İngilizce konuşulan ülkelerde de sürekli olarak Goethe ile ilgili yeni araştırma projeleri gerçekleştiriliyor. Benim favorilerimden biri, kullandığı kelimeler hakkında bilgi vererek Goethe’nin düşünme biçimini açıklamayı amaçlayan bu sözlük: https://goethe-lexicon.pitt.edu/GL . Cambridge’de öğrencilerimiz ilk öğrenim yılında Faust’u okurlar. 1774'te Faust'un ilk taslağını yazdığında Goethe'nin henüz 25 yaşında olduğu, bu öğrencilerden yaşça çok da büyük olmadığı gerçeğini düşündüğümde hep şaşırırım.

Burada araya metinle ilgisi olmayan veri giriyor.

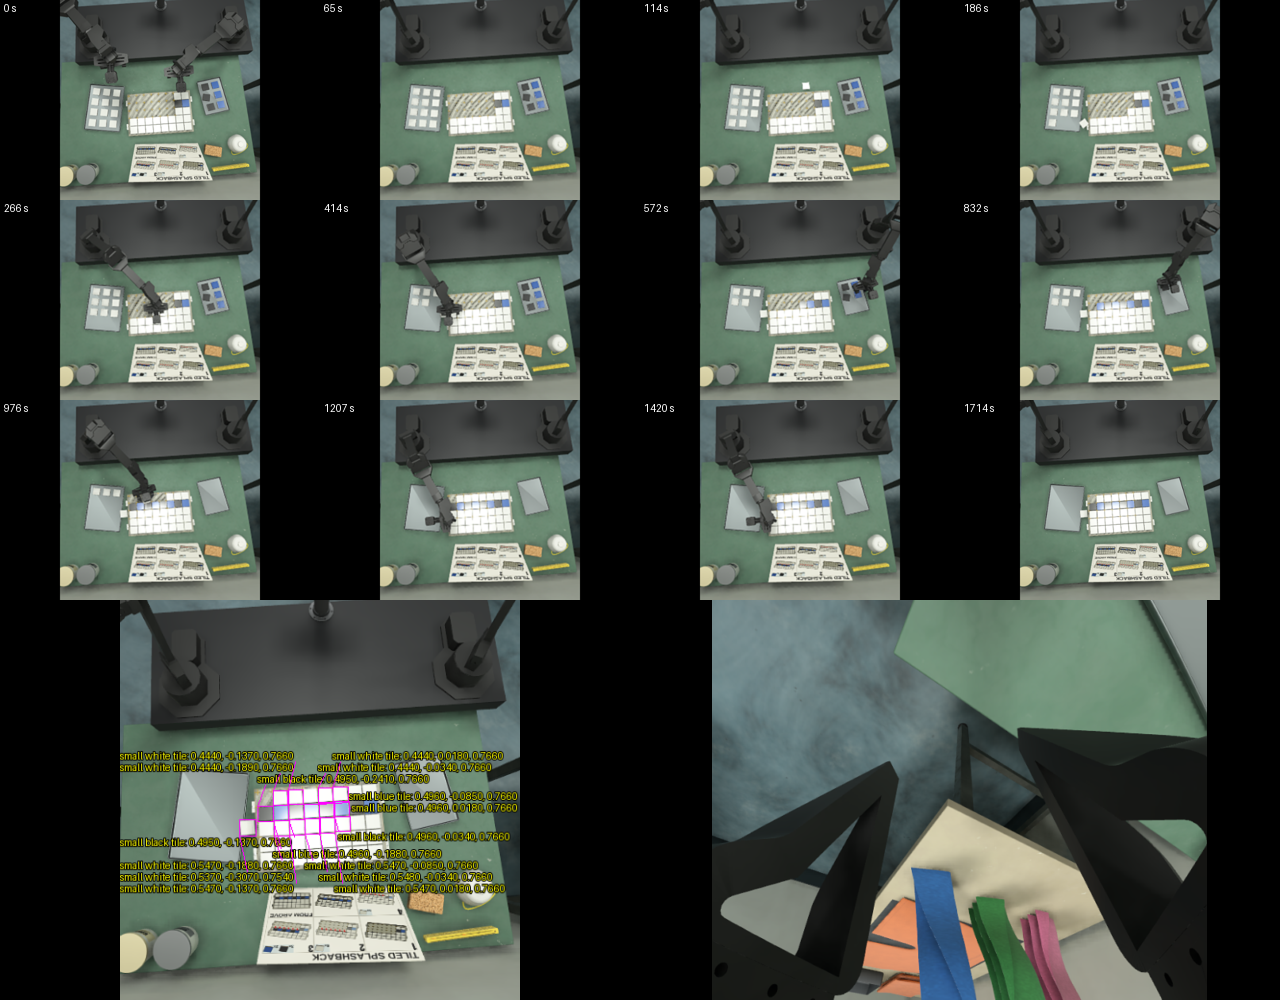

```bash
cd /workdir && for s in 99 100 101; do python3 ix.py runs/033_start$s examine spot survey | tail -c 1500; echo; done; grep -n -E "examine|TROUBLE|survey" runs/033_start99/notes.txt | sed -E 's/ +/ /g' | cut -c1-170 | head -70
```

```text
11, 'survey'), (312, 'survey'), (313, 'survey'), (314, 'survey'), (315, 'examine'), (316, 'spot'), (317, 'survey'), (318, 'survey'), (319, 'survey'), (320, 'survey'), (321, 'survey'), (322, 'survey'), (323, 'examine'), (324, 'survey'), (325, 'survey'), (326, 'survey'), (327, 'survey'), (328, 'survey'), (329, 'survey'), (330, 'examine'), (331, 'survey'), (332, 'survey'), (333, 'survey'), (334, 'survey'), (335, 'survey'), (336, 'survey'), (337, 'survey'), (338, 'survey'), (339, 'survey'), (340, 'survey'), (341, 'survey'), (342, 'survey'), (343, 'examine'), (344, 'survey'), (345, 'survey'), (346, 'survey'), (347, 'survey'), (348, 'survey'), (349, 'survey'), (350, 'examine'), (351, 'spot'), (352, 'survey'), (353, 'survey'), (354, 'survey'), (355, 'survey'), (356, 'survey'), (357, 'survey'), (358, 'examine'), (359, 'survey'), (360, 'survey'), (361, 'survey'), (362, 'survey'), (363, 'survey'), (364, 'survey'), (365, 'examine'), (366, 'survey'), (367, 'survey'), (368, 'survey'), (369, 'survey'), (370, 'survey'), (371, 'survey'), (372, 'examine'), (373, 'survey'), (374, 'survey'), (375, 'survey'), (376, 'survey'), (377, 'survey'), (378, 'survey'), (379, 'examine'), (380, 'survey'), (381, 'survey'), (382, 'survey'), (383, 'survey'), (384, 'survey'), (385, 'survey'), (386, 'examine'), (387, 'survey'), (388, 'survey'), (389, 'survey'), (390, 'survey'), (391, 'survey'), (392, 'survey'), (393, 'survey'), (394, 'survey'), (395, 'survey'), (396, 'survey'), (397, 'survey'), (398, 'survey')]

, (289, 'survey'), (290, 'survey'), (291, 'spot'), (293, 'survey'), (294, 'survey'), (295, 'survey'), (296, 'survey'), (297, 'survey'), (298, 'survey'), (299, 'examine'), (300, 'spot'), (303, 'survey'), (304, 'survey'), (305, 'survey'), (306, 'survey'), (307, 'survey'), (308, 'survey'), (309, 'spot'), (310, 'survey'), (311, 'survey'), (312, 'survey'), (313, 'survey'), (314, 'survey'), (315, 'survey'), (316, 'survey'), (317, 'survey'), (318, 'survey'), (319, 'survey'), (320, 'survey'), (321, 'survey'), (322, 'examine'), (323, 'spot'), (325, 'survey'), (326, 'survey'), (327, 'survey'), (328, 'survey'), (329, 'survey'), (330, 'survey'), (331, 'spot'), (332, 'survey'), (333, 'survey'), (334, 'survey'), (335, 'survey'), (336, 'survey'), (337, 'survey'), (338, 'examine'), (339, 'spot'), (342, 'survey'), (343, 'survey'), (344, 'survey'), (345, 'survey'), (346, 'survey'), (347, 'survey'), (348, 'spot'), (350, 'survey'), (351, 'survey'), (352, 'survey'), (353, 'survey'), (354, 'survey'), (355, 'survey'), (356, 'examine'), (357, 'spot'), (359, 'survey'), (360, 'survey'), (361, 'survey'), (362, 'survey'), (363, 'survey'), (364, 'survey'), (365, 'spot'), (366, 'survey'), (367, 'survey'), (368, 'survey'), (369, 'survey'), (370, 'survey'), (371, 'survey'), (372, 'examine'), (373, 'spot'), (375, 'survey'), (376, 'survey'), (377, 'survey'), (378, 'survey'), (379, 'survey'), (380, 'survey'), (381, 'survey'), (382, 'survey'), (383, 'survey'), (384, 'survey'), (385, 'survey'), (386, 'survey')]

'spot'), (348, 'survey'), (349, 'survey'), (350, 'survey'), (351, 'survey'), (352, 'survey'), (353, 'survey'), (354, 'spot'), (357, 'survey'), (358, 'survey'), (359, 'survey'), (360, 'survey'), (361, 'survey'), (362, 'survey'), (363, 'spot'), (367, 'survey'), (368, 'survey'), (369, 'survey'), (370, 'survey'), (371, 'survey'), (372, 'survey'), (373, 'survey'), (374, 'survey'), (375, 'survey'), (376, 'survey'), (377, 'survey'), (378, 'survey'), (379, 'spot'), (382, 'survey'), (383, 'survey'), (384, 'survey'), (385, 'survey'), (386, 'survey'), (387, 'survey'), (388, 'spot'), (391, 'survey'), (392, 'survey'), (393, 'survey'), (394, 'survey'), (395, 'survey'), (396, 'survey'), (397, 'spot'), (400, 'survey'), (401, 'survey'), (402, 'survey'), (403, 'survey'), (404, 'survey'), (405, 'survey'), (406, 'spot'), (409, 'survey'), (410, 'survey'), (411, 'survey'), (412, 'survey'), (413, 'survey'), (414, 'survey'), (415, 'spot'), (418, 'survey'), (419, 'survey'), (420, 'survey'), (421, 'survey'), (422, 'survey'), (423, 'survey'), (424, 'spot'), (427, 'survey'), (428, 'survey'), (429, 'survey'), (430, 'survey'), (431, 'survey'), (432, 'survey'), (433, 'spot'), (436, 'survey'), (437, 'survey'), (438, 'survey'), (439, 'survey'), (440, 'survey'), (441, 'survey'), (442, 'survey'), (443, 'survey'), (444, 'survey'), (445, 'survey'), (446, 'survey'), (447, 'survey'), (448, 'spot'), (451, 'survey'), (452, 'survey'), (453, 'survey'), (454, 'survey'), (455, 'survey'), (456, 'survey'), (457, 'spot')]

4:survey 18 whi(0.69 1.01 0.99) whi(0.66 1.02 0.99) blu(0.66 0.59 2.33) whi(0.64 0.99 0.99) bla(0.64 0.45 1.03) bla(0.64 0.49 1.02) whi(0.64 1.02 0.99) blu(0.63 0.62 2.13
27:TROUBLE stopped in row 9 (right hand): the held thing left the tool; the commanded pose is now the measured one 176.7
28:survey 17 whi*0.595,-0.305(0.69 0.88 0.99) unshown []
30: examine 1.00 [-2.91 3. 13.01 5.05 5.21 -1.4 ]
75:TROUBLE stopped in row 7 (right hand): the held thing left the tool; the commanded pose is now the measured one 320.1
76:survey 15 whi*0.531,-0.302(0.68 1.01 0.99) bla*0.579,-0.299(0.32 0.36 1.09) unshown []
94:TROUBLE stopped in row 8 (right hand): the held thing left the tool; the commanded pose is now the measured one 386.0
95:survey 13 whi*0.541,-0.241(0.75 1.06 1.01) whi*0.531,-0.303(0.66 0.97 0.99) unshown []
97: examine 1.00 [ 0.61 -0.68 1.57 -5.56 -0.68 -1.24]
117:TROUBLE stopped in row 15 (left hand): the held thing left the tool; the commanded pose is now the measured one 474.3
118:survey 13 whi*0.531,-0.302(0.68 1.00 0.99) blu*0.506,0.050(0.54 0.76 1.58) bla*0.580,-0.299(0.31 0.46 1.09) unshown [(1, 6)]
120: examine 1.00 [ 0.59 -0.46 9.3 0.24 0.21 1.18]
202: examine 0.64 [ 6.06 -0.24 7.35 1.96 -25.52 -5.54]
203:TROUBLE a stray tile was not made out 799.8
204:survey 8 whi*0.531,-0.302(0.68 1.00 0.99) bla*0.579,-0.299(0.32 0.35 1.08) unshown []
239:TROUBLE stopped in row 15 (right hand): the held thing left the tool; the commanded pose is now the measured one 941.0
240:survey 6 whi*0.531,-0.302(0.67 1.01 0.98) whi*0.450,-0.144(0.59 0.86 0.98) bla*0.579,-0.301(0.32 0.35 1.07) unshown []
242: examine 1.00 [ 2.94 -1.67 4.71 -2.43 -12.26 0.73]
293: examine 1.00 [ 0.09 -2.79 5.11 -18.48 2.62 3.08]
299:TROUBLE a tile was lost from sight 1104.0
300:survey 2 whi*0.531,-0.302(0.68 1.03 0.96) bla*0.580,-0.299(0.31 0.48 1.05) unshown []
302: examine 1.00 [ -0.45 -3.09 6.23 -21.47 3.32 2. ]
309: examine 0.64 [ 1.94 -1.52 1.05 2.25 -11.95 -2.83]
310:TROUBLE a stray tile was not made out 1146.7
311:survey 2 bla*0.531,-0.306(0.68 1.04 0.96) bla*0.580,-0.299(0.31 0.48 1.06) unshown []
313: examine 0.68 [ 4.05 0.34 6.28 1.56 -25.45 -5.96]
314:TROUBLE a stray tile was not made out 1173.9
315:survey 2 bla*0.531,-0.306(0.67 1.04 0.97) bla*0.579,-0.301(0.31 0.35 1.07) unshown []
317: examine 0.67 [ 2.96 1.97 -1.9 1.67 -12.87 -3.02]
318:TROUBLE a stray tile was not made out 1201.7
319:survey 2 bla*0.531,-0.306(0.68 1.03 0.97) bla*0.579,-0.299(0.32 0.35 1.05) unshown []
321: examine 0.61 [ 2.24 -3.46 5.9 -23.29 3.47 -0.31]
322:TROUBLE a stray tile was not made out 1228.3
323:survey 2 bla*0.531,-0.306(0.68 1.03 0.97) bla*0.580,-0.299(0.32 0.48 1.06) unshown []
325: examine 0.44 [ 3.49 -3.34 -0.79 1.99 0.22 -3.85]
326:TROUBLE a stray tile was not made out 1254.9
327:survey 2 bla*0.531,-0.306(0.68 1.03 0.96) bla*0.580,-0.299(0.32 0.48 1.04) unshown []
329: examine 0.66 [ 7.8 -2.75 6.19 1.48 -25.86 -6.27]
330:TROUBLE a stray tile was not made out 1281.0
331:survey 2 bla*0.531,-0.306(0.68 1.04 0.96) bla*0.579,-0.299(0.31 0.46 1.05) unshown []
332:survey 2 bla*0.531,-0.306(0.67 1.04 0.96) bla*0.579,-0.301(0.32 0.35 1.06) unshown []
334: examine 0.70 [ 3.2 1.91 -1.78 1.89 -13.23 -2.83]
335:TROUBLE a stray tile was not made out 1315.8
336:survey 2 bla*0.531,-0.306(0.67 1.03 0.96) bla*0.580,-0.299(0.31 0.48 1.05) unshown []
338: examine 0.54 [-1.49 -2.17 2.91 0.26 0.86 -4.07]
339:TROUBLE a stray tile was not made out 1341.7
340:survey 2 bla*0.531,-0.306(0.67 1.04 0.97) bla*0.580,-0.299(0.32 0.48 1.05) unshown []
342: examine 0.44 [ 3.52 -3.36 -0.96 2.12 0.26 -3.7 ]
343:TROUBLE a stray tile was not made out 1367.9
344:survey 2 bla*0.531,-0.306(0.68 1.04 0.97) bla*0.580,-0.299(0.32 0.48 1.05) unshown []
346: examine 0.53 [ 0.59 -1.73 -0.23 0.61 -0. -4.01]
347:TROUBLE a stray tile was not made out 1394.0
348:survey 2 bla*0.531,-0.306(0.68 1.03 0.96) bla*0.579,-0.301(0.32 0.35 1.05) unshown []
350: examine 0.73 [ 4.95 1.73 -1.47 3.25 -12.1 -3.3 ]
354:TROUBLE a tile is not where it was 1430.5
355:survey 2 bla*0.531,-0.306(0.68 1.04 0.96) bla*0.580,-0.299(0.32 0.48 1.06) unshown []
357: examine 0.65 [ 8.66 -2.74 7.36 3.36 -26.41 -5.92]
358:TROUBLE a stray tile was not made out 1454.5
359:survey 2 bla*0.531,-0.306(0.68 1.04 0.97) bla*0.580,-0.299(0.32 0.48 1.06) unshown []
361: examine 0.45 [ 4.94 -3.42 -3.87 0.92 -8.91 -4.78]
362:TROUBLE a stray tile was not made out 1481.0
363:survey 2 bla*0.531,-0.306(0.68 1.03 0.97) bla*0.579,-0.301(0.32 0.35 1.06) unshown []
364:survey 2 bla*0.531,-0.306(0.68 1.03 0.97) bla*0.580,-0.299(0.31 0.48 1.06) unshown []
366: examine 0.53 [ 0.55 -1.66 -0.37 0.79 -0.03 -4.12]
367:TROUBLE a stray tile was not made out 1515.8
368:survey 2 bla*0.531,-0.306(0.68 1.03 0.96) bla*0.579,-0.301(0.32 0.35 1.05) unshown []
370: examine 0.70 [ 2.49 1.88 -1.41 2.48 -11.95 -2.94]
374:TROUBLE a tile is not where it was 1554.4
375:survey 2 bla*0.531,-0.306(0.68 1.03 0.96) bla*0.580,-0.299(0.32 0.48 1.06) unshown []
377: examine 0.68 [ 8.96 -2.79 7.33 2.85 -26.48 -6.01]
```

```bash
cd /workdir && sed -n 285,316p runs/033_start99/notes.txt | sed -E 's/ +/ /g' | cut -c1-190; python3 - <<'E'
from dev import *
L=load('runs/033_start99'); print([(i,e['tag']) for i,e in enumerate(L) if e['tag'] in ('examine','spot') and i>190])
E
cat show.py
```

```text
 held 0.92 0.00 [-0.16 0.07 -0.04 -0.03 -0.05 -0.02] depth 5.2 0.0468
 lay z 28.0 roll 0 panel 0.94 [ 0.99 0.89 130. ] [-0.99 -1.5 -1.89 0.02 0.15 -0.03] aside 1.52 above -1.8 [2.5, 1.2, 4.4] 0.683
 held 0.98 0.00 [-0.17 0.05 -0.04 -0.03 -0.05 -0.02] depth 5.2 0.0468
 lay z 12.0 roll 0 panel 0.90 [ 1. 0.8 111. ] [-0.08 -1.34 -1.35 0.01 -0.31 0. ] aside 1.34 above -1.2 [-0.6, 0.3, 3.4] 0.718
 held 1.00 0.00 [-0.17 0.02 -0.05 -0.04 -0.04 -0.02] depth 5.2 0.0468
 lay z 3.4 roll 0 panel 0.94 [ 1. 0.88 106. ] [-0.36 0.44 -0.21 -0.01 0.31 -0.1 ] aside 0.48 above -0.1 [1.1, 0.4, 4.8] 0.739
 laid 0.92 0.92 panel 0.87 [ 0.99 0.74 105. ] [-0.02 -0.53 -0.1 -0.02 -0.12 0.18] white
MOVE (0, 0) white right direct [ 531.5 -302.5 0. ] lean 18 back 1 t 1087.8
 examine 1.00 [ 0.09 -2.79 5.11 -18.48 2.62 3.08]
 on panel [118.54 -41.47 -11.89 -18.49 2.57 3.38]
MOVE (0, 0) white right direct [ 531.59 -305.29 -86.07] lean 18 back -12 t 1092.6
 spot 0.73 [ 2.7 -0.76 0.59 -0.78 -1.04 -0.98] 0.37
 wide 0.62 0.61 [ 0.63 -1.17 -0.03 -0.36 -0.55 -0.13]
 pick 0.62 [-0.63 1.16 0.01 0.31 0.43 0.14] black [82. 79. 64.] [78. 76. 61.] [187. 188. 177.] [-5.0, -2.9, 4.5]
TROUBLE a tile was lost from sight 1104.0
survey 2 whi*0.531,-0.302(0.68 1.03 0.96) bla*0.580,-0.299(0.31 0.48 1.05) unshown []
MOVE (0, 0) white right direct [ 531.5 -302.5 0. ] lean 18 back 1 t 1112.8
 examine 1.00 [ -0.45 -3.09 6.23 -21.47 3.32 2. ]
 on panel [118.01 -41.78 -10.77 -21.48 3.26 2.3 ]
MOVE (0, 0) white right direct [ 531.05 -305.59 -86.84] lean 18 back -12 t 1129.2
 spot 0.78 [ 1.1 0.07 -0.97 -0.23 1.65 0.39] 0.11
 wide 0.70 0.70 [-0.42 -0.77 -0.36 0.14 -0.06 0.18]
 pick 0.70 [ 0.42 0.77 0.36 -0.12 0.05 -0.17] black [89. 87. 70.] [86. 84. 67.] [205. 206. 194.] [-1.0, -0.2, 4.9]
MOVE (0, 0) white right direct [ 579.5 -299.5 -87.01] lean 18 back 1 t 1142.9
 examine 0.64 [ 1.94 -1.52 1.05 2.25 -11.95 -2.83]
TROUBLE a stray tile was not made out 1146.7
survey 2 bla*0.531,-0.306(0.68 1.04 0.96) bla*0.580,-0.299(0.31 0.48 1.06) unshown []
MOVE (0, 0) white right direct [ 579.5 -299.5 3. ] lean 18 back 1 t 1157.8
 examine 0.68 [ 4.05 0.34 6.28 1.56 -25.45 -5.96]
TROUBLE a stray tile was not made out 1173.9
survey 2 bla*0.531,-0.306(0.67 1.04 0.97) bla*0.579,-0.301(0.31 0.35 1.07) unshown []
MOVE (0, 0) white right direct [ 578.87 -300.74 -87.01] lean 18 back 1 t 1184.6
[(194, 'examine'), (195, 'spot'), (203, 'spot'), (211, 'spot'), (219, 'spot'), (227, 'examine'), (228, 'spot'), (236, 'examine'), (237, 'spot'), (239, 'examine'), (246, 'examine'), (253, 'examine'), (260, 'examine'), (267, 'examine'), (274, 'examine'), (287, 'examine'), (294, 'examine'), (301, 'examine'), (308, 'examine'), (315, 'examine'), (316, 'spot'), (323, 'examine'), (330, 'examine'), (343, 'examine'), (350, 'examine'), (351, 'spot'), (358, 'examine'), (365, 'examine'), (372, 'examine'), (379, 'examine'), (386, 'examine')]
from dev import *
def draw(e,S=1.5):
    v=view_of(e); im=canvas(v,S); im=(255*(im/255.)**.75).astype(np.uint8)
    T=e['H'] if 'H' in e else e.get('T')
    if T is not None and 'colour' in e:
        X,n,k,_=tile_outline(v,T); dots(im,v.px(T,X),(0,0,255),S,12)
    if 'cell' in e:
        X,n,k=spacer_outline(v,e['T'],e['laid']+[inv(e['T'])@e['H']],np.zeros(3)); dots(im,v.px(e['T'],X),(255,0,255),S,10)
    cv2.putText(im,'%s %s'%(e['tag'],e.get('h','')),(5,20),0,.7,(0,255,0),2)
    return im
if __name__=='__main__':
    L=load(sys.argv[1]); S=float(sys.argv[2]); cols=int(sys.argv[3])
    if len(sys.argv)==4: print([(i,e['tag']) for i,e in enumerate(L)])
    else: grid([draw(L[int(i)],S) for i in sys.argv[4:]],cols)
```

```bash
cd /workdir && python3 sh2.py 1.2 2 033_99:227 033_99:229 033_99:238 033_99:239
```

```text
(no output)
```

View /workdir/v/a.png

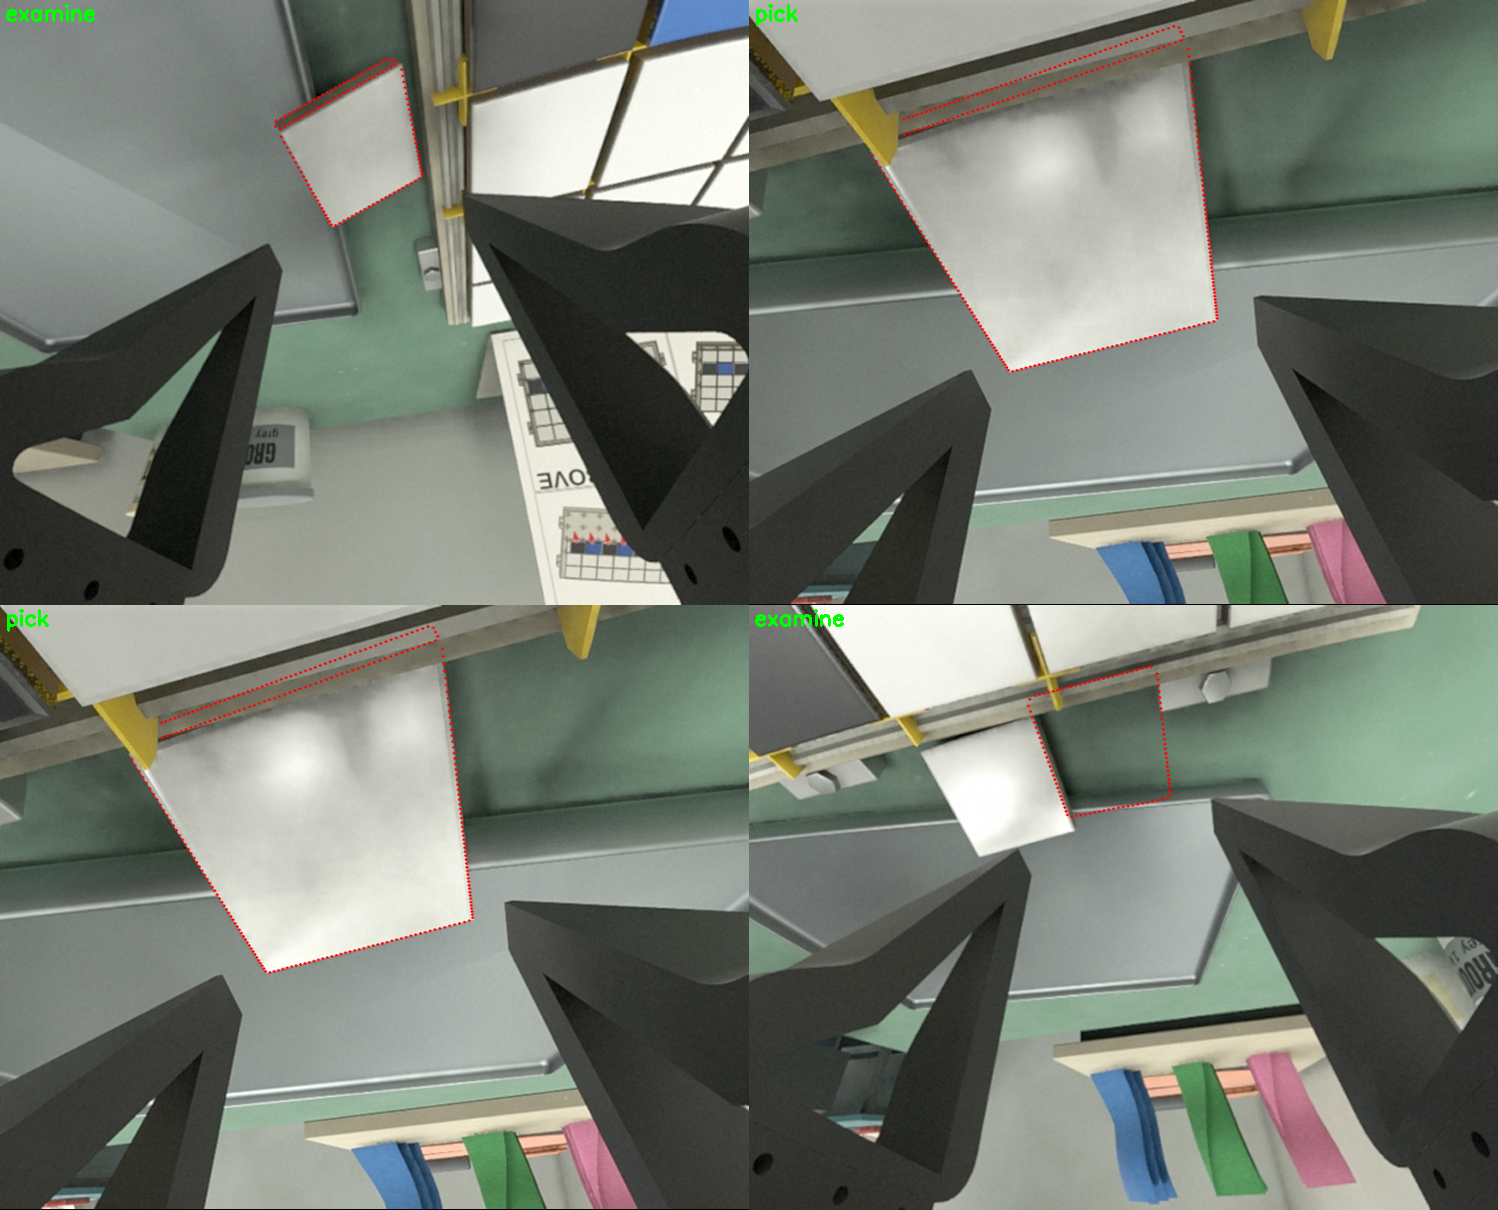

Goethe’nin 1832 yılındaki ölümünün ardından akademisyenler kuşaklar boyunca onun eserleri üzerine kafa yordular. Hala araştırılacak bir şeyler var mı?
Evet, tabii ki! Her okuyucu her bir mısrada farklı şeyler deneyimler ve Goethe’nin eserleri o kadar zekice yazılmıştır ki, sürekli kendilerini yenilemeye devam ederler. Goethe’nin hayal gücüne dönecek olursak; Eserlerinde o kadar fazla senaryo yarattı ve edebiyatın yanında bilim ve sanatta da o kadar çok farklı alanda faaliyet gösterdi ki, onu yorumlamayı asla bitiremeyiz. Her kuşak, farklı kaygıları ve düşünce tarzlarını beraberinde getirecek ve Goethe’nin eserleri daima bu zorluğun üstesinden gelebilecek.
Kişisel bir soru: Goethe’nin şiirlerinden en sevdiğiniz alıntıyı bizimle paylaşır mısınız?
İki tane söyleyebilir miyim? En sevdiğim şiirlerinden biri, bu güzel mısralara sahip olan “Vasiyet” şiiri:
“Neşe içinde bağlı kal varoluşa – Mutlulukla bağlı kal ona.”
“Hermann’la Dorothea” eserindeki bir an beni her zaman etkiler. Savaş dönemlerinde büyük bir cesaret göstermiş olan Dorothea, aşık olduğu ve kaybettiğine inandığı adamın babasına karşı çıkar:
“Beni hemen böyle bir alaycılıkla karşılamak asil bir davranış mı,
Ayağım henüz kapının eşiğine gelmeden beni böylesine geri çevirmek?”
Dr. Charlotte Lee, Cambridge Üniversitesi’nde Germanistik Bölümü’nün başkanlığını yapıyor.